Perdi sonhos, perdi desejos infecundos, perdi de ouvir a música do tempo.
É como se fosse a vida que imitasse a arte. Assim pensa
o autor destas linhas num dia do mês de março de 2009, ao ler um poema que
Eurico Alves Boaventura escreveu em 1951. Trata-se do belo e melancólico Rondó das sombras consoladoras, cujo
trecho acima ilustra à perfeição a memória de uma tarde de 1970, quando o poeta
recebeu em sua casa, numa ensolarada e solitária rua que se chamava Manuel
Bandeira, uma alma estrangulada pelo
excesso de horas presa à poltrona de um ônibus comum, do Rio de Janeiro a Feira
de Santana.
Foi uma breve visita. E de surpresa. Nada além de uma
pausa a meio do caminho para outros nortes, e para acorçoar-se ao sabor de um
café e dois dedos de prosa, que resultariam num passeio de confidências pela longa
noite do tempo em alamedas escuras do
passado, e que, revisitadas agora, desembocam na página de Luz em agosto na qual William Faulkner
escreveu: É o conhecimento - e não a dor
- que faz você se lembrar de centenas de ruas selvagens e ermas.
Erma,
sim. Selvagem, não - poderia ter concluído o recém-chegado à ruazinha àquela
hora deserta, e ao ser recebido com a fidalguia peculiar a um homem de letras citadino
de reconhecível herança aristocrática rural. E Juiz de Direito, ainda por cima,
embora já a viver os crepúsculos da aposentadoria na sossegada Rua Manuel
Bandeira, a quem o autor da Estrela da
vida inteira devia a homenagem, por razões que a esta altura, imagina-se, poeta
algum ignora, pelo menos na Bahia.
Recorda-se
aqui a entrada da casa por uma varanda lateral, onde havia uma cadeira de
balanço. Acrescente-se ao impacto visual das singelezas à chegada, portas e
janelas azuis, e paredes brancas, tudo a trazer para a arquitetura urbana do
século XX uma evocação da era das mansões coloniais, se é que não se delira
nessa recordação.
De certeza é que àquela hora o sol amenizava-se, já em
queda para o poente. E que um vento morno regia a música do tempo, numa orquestra a farfalhar em memorável concerto
a sua Antífona para depois de amanhã: O vento marca o tempo, o tempo que ouço uivando/
nas marchas dos moços sem rumo.
Elegantemente
trajado, como de hábito, o doutor Eurico Alves Boaventura encaminhou o seu visitante
a uma mesa senhorial ao centro da sala, na qual reinava o silêncio, quebrado
apenas quando surgiu uma senhora (parente sua, talvez) para cumprir o sagrado
ritual da hospitalidade sertaneja, ao portar uma bandeja com um bule e duas
xícaras de café. O que faltava ali? Os convivas de outra sala há onze anos
atrás, numa cidade chamada Alagoinhas, onde o anfitrião era o mesmo dessa tarde
que parecia mais propícia a uma soneca do que a recepções não programadas.

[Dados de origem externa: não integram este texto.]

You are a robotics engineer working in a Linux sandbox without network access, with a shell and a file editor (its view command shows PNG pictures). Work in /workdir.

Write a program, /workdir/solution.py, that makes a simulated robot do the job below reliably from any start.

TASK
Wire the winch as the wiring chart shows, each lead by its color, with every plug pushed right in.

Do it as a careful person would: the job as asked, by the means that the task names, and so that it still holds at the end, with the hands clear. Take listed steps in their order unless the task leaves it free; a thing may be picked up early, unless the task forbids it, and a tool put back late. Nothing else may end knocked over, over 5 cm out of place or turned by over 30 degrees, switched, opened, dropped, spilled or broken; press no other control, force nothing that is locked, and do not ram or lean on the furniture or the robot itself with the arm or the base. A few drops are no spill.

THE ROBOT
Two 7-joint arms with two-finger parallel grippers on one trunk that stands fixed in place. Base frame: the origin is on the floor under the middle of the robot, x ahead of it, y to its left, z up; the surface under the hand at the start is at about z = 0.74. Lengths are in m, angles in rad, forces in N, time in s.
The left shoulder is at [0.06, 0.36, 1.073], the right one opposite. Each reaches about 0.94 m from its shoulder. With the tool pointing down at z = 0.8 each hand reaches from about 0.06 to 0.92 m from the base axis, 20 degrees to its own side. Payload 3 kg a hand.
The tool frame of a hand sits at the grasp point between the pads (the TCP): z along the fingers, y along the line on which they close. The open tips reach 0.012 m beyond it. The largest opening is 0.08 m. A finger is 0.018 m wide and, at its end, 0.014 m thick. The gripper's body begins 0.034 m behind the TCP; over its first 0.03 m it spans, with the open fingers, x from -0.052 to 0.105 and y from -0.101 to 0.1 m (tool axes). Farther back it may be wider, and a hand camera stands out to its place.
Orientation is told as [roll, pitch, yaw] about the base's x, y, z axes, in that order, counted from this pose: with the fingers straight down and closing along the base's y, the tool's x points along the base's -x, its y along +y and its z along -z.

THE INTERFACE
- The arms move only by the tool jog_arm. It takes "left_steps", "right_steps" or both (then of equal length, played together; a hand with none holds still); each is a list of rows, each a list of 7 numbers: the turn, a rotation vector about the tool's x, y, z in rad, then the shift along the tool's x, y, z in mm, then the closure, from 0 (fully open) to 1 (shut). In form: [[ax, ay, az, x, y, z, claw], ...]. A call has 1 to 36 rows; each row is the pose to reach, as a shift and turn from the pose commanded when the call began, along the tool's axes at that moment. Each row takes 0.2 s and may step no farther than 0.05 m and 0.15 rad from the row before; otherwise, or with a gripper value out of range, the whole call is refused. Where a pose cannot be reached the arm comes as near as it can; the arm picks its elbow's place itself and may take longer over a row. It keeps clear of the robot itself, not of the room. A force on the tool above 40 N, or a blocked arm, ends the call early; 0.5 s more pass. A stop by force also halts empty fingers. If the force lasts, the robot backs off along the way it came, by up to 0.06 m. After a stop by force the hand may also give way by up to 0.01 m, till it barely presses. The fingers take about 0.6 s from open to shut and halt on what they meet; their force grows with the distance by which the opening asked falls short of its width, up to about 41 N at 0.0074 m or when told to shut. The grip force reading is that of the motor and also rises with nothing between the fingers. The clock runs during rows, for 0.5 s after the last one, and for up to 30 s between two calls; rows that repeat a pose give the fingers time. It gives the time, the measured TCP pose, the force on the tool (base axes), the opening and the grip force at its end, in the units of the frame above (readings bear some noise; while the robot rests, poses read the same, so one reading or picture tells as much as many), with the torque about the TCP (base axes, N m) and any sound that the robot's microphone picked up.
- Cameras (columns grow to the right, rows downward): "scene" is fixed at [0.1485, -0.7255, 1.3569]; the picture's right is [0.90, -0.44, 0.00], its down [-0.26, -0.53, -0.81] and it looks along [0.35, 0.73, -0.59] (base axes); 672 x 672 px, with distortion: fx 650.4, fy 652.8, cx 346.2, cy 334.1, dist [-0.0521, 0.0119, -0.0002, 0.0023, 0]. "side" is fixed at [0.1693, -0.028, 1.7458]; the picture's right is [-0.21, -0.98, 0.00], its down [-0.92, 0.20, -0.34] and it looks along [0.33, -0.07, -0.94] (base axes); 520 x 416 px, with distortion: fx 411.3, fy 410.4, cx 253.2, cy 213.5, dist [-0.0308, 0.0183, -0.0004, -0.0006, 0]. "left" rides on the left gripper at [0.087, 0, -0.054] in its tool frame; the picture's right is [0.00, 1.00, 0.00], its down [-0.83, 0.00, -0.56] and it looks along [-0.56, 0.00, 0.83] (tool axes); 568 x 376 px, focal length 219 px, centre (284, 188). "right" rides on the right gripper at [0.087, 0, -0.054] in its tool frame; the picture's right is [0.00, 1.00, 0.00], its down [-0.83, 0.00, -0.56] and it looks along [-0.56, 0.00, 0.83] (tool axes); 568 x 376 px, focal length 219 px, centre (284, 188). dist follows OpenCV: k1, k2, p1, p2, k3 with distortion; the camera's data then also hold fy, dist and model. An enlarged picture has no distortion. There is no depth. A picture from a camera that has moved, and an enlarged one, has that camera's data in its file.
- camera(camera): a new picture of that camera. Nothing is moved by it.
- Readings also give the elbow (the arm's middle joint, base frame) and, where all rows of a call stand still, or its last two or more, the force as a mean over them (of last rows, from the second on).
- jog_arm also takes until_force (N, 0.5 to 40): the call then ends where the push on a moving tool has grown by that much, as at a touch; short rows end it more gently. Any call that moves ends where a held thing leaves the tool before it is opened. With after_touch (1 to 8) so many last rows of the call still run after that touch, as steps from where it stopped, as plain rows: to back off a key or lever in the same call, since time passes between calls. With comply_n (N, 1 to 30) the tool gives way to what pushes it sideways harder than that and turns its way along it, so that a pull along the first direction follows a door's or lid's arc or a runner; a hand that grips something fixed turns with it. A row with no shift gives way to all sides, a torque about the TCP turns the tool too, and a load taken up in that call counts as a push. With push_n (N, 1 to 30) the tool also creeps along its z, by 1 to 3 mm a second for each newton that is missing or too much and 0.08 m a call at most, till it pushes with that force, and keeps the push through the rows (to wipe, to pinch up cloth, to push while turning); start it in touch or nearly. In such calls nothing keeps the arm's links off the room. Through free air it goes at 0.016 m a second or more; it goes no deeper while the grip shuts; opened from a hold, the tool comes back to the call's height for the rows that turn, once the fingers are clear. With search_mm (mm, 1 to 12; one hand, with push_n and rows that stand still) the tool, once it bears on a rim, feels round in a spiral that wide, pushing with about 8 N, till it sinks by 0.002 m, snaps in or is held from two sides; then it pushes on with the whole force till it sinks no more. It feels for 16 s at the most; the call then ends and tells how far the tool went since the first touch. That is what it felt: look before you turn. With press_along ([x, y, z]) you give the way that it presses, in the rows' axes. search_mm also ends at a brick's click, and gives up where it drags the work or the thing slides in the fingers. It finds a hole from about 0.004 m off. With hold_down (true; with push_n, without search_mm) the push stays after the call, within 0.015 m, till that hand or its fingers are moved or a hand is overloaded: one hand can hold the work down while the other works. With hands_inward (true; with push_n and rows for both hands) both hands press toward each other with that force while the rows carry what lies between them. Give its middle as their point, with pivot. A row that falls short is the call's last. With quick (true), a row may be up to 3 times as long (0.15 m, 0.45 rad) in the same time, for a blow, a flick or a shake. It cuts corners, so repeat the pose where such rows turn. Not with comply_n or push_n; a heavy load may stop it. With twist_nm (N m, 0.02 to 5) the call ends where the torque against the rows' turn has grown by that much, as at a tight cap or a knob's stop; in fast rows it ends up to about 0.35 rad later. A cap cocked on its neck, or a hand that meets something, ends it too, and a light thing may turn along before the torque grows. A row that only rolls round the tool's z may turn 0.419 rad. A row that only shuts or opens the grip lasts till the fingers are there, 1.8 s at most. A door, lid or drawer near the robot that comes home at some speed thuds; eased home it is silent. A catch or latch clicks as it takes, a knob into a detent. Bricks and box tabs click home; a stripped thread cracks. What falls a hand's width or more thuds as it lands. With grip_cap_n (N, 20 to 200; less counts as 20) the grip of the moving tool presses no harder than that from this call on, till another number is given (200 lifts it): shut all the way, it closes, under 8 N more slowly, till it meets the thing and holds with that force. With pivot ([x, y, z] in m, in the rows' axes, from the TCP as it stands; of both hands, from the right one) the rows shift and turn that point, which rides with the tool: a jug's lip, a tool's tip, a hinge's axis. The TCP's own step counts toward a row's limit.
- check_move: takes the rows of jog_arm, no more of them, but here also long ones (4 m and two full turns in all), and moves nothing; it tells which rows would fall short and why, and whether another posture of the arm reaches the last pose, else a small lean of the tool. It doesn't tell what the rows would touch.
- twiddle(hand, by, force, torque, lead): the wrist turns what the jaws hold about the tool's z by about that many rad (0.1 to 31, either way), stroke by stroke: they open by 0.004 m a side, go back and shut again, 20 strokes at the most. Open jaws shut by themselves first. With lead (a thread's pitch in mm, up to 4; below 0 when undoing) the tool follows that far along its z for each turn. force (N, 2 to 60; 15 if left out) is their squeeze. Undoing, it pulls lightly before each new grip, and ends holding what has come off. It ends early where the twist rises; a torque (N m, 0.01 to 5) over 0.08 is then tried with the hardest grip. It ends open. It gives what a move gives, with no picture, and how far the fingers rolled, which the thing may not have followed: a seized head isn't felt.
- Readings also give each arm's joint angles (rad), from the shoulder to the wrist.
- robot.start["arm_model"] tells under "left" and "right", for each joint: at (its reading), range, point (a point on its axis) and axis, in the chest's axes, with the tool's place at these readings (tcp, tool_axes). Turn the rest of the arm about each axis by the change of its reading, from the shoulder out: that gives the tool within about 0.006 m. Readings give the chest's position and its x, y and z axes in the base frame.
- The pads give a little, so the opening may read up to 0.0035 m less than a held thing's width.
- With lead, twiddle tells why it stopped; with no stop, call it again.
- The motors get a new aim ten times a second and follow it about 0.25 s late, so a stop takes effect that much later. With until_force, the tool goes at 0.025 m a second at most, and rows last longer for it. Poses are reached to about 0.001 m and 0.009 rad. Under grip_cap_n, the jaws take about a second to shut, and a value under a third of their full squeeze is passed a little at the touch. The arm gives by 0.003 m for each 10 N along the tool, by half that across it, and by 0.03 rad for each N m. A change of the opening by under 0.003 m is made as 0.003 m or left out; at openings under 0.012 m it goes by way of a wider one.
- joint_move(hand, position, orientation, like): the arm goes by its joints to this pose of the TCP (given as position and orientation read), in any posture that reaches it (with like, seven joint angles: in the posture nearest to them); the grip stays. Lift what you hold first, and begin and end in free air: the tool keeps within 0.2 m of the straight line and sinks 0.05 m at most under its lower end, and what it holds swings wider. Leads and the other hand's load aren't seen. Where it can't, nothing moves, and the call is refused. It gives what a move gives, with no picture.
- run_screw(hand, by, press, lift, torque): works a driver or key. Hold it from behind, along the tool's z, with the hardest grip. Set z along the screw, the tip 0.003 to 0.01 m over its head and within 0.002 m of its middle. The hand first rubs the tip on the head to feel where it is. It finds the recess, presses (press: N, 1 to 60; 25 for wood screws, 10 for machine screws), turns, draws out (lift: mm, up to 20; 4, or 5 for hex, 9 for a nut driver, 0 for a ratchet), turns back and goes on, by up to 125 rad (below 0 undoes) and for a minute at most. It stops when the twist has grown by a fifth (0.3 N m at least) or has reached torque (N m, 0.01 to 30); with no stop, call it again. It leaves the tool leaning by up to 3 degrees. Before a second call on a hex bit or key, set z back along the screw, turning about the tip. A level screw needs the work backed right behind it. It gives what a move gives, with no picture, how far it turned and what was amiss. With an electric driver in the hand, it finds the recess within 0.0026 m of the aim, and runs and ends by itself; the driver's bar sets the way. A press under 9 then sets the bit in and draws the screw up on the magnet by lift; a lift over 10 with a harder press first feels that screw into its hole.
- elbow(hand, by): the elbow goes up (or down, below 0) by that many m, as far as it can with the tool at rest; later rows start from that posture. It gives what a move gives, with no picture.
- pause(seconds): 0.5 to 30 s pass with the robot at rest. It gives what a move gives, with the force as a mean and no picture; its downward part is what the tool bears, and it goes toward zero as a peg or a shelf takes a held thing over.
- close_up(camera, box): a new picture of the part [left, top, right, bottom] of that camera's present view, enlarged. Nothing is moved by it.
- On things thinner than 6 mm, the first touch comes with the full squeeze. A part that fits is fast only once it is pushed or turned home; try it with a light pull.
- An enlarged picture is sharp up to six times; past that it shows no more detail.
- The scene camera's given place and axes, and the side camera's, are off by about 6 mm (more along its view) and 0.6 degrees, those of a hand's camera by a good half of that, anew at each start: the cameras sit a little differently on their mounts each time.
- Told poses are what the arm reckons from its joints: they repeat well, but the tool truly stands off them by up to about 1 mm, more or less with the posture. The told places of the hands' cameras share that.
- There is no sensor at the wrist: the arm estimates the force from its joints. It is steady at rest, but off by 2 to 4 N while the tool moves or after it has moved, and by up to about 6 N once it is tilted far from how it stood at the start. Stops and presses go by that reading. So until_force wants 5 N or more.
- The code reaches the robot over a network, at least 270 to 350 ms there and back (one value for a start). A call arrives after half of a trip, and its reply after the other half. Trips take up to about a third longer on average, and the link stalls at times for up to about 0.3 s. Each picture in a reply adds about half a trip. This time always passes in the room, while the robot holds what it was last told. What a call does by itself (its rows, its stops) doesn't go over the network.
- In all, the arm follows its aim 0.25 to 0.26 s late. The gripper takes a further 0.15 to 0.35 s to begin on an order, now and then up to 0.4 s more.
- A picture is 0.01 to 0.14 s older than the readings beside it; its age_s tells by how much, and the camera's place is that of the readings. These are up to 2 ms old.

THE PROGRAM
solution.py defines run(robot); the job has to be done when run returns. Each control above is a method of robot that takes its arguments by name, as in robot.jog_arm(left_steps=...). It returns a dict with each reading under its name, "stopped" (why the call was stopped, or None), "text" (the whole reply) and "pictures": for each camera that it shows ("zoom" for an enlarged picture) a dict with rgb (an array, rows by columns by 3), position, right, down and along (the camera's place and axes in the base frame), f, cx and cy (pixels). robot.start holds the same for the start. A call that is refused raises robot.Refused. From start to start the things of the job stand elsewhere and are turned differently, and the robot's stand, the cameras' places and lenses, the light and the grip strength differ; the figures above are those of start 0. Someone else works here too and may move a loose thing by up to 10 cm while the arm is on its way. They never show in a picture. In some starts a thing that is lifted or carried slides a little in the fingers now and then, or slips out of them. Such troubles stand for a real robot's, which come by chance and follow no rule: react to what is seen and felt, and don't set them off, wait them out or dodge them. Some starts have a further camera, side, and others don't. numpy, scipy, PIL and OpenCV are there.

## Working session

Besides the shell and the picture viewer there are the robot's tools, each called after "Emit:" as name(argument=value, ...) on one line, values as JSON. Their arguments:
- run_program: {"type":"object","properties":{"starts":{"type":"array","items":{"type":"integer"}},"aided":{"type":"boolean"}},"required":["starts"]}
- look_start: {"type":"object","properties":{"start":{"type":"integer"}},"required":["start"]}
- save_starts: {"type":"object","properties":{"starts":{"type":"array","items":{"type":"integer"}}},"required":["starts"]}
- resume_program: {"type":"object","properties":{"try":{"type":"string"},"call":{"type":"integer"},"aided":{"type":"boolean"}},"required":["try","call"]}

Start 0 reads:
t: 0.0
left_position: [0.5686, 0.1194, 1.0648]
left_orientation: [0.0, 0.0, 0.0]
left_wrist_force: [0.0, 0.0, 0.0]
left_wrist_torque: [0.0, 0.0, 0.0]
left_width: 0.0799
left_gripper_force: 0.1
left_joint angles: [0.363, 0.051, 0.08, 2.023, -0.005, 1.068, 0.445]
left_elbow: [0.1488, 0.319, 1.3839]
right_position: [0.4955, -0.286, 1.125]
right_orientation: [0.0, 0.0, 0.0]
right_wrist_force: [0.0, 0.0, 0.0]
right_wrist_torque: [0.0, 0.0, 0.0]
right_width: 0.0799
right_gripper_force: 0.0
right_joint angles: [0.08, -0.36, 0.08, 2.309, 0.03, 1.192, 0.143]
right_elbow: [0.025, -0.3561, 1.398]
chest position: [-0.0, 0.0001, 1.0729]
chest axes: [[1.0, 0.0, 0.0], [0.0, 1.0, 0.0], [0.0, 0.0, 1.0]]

Mas não. O protagonista desta história era, antes de
tudo, um ser gregário, um mestre na arte
do convívio. Recebeu a inesperada visita de braços abertos, e de forma tão
calorosa que preenchia o vazio das ausências, a começar pela dos familiares,
àquela hora cuidando de seus afazeres fora das instâncias domésticas. E de que
cuidava ele, agora, à sombra dos seus sessenta e um anos? Dos retoques finais
num livro de mais de mil páginas datilografadas, que lhe havia consumido, em
pesquisas e elaboração, a maior parte dos anos já vividos. Com o calhamaço à
mesa, de repente a sala povoou-se dos vaqueiros que traçaram a rota primitiva dos destinos da Colônia que
Portugal criou neste lado do Atlântico, na saga que levaria à civilização do pastoreio. Ler em voz
alta era para ele uma praxe que vinha há muito do tempo, certamente bem anterior
às tertúlias na biblioteca de sua casa de Alagoinhas, em noites em que
cintilava uma nova constelação da poesia brasileira, que em sua voz descia
redonda em ouvidos até então mais afinados com a lírica d’antanho, que os anos
não traziam mais, numa cidade que ainda se movia ao ritmo dos boleros, embora
já a ensaiar os primeiros passos de Rock’n
roll.
Se foi um privilégio privar dos saraus na intimidade
do seu lar alagoinhense, a partir do que seus convivas não mais leriam poesia
da mesma maneira, imagine o que dizer da honra de ser brindado com as primeiras
páginas de uma obra inédita, cuja envergadura sociológica e histórica transcendia a dimensão do volume e o esforço
ciclópico do autor para realizá-la. Mas de repente ele parou. E não por cansaço
ou para fazer algum comentário. Com uma mão sobre a página (devia ser a quinta
ou a sexta), cuja leitura interrompera, e, abaixando ainda mais os olhos, que se
apertavam por trás dos óculos, disse, em tom sussurrante, como se falasse para
si mesmo:
- Quando eu me
lembro...
Perturbado pelos sinais de desgosto que a repentina
lembrança estampava num rosto àquele instante visivelmente sulcado de mágoas, o
eterno ouvinte do poeta, ensaísta etc. e mestre informal Eurico Alves
Boaventura eclipsou-se entre a luz externa, porta e janelas afora, e a sombra
interna em uma alma martirizada do tempo. Restava saber que martírio era esse.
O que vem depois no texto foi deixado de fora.